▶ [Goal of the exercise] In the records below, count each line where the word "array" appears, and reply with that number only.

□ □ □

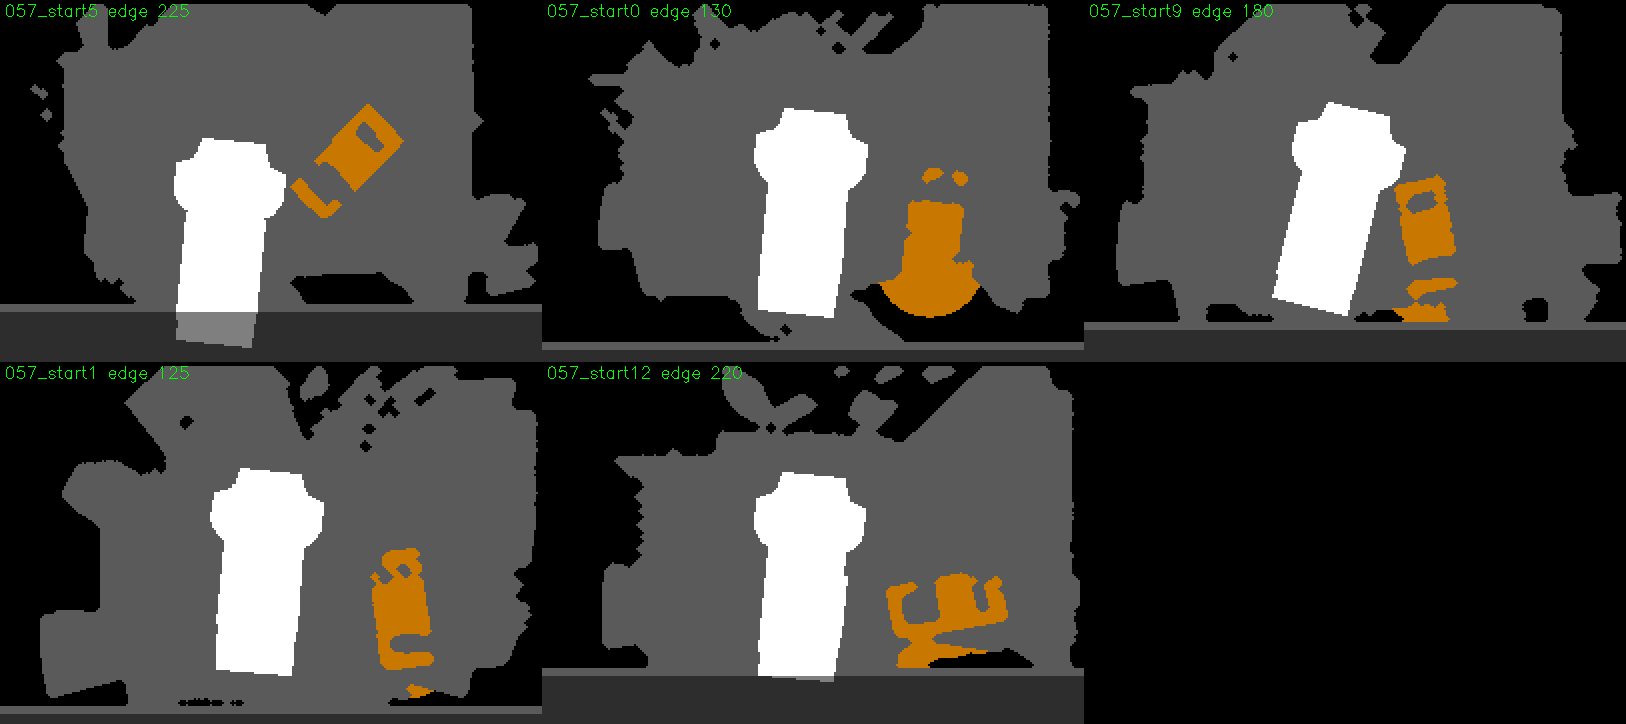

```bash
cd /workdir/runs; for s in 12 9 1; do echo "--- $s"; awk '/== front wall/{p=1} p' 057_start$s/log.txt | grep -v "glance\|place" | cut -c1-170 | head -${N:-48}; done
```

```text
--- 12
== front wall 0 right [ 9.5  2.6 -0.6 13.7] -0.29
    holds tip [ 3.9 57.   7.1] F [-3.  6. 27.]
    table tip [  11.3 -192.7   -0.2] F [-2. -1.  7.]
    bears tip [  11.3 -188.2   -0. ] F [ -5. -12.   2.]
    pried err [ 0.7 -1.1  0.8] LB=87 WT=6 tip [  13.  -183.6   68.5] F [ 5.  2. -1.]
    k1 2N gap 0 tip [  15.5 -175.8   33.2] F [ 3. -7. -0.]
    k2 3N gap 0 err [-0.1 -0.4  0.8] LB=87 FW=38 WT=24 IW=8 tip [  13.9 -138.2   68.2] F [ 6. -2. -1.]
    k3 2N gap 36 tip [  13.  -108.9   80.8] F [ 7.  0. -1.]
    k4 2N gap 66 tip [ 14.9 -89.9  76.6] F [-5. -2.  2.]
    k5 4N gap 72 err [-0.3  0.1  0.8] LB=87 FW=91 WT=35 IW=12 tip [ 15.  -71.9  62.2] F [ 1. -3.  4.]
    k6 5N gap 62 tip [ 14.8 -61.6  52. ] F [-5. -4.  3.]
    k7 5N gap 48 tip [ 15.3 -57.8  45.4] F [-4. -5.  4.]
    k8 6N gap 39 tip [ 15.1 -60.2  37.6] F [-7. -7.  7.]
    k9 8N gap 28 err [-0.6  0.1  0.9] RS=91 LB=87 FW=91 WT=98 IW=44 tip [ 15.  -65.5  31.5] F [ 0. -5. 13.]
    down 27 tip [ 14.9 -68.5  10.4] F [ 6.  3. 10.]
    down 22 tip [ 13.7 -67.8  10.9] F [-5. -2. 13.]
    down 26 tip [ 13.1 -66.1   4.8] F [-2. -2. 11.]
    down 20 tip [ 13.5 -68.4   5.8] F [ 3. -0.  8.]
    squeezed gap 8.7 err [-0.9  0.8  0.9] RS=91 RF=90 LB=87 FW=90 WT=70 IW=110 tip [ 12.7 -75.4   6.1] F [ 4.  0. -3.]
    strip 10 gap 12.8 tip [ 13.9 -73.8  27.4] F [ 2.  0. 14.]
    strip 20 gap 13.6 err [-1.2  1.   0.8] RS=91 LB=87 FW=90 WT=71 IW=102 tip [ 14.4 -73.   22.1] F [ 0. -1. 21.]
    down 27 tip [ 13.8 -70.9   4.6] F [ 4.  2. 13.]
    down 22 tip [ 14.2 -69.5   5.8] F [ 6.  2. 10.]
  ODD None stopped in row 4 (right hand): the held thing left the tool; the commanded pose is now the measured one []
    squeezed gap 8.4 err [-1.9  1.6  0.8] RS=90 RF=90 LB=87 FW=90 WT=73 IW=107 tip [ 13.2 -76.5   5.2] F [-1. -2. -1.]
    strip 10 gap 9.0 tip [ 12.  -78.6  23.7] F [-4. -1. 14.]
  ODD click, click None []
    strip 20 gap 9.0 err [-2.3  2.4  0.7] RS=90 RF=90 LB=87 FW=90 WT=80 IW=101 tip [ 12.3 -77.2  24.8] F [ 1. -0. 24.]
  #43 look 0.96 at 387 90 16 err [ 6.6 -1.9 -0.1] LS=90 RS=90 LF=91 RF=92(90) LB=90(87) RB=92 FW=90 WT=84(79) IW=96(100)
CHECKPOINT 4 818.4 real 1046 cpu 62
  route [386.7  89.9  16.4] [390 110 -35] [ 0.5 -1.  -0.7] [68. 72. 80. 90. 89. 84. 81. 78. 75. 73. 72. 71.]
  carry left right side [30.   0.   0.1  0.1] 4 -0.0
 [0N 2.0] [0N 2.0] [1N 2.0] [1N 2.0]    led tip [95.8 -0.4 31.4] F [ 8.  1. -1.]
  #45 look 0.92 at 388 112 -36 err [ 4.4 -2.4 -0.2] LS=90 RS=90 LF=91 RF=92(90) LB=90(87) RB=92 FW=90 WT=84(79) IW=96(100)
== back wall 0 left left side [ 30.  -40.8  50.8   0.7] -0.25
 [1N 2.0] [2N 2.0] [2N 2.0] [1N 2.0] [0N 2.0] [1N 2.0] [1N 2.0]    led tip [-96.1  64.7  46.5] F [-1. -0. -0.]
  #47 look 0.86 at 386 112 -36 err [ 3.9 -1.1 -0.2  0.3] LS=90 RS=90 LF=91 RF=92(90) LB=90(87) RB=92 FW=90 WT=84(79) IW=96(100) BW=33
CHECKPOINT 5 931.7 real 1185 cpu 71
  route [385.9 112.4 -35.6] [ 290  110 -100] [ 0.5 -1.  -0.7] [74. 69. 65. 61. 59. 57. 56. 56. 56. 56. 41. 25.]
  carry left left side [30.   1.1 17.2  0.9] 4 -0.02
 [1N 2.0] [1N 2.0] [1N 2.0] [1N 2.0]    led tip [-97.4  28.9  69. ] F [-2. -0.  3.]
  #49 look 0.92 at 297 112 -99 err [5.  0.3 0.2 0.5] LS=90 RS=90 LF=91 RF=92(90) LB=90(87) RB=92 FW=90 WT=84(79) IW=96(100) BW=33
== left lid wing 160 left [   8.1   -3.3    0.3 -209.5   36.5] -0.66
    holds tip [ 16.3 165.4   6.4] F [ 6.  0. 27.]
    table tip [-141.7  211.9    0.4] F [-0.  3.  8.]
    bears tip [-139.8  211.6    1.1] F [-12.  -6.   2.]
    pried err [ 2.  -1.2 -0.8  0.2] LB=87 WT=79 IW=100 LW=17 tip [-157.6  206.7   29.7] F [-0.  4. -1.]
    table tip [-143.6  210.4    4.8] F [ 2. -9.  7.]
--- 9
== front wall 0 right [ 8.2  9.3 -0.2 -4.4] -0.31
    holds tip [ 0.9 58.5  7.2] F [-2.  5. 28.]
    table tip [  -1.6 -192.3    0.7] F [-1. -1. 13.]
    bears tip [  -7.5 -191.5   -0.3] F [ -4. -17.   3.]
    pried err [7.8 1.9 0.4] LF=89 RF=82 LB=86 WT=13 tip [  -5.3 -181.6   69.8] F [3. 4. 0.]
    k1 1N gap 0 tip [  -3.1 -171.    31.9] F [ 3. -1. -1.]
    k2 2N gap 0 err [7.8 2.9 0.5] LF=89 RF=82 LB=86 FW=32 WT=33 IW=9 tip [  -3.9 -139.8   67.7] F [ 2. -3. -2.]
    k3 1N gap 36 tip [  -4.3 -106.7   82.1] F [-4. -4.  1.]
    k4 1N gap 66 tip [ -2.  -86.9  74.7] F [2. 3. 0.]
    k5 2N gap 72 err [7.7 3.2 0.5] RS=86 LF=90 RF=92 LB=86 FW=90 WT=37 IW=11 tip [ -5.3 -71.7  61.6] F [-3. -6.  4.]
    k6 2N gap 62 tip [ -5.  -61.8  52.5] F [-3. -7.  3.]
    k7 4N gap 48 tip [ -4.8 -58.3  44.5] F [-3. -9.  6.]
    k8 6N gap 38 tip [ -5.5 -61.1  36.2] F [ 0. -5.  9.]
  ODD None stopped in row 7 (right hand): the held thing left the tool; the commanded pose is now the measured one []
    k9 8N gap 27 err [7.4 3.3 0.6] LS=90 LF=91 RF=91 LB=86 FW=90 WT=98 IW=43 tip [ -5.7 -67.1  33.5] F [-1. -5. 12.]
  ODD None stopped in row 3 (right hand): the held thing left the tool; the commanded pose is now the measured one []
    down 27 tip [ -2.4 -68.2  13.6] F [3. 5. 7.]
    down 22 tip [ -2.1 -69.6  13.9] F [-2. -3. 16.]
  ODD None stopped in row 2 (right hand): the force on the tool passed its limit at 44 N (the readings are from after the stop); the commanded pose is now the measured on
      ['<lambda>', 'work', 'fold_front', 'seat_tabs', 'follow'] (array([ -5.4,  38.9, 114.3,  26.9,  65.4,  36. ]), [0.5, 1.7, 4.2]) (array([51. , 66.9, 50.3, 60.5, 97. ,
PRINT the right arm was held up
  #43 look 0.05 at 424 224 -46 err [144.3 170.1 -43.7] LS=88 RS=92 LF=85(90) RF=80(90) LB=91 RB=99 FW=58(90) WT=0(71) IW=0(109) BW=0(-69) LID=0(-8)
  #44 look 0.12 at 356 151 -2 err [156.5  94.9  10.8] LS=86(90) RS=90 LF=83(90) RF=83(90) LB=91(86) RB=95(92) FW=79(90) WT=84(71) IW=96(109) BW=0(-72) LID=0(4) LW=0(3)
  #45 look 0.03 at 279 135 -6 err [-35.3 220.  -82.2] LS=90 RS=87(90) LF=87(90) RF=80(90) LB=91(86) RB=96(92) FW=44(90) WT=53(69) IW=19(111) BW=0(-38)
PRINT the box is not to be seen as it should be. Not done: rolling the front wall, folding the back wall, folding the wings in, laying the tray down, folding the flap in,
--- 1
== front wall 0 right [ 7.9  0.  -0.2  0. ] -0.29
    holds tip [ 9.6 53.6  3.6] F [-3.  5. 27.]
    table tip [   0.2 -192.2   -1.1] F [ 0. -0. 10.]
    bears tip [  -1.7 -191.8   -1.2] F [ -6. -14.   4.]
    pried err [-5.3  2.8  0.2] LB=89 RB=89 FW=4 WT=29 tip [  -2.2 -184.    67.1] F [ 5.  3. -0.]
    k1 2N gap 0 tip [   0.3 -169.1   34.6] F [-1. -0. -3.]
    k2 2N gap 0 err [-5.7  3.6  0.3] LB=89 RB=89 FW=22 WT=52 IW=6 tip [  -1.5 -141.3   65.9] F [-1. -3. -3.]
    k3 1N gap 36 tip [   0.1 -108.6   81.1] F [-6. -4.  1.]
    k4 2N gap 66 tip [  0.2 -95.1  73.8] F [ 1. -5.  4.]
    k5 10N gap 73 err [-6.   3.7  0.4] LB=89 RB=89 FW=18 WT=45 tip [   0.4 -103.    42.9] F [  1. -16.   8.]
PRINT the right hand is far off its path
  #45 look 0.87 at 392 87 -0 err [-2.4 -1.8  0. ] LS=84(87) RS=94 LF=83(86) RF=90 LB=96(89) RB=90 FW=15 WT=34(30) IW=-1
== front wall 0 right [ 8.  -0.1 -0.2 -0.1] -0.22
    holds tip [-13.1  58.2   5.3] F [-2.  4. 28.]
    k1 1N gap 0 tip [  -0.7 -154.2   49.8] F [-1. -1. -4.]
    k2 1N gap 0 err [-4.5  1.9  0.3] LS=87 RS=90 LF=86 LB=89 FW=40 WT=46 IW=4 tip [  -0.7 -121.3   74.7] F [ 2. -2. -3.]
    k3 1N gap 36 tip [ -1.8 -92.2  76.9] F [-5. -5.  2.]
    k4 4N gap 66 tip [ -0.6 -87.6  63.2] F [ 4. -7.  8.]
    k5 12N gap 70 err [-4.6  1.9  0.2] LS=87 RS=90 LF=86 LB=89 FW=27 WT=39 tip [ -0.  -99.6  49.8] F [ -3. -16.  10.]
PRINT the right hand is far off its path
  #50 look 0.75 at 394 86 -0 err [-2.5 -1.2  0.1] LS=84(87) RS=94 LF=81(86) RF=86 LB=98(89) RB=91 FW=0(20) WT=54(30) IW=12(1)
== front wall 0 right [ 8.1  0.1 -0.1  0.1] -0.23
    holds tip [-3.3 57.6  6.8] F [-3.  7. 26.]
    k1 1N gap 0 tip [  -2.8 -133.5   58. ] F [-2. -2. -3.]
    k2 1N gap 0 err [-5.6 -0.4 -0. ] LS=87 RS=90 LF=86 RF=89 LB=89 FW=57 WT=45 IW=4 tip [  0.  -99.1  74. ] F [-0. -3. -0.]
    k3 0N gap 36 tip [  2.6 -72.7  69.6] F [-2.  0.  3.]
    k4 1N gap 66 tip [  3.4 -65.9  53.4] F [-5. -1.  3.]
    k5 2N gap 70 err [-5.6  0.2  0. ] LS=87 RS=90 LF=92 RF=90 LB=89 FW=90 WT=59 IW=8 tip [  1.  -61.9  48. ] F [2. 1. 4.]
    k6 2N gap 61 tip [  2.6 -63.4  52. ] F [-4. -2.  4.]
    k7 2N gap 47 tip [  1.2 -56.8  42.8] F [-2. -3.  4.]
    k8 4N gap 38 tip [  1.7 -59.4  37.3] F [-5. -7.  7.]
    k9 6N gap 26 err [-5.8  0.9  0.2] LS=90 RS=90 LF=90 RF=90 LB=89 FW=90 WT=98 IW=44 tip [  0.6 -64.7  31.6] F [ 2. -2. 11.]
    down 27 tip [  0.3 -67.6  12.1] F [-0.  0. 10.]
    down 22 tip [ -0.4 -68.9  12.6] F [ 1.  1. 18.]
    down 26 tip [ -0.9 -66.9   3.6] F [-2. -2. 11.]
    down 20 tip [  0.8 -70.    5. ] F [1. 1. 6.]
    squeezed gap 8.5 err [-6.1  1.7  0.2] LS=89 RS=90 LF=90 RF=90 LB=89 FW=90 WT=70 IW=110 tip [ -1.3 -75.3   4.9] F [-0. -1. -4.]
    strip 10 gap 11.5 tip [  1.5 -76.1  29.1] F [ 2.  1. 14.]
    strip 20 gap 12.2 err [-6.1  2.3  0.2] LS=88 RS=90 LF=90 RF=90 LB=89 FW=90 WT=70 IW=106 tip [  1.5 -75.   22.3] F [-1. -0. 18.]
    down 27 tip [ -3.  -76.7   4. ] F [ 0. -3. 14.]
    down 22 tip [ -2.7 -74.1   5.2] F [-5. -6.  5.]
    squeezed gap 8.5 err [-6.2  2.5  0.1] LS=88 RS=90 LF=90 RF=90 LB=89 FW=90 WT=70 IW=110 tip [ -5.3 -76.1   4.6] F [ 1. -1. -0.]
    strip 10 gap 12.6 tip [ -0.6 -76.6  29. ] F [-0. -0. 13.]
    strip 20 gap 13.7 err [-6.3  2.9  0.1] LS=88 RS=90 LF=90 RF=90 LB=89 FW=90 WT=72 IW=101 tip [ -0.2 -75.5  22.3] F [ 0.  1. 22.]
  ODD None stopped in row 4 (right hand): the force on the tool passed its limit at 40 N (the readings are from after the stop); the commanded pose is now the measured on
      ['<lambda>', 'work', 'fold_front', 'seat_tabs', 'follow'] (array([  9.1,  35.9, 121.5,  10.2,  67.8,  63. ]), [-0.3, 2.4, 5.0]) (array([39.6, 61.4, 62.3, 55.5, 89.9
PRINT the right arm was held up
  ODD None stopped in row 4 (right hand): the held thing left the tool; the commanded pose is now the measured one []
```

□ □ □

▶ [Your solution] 2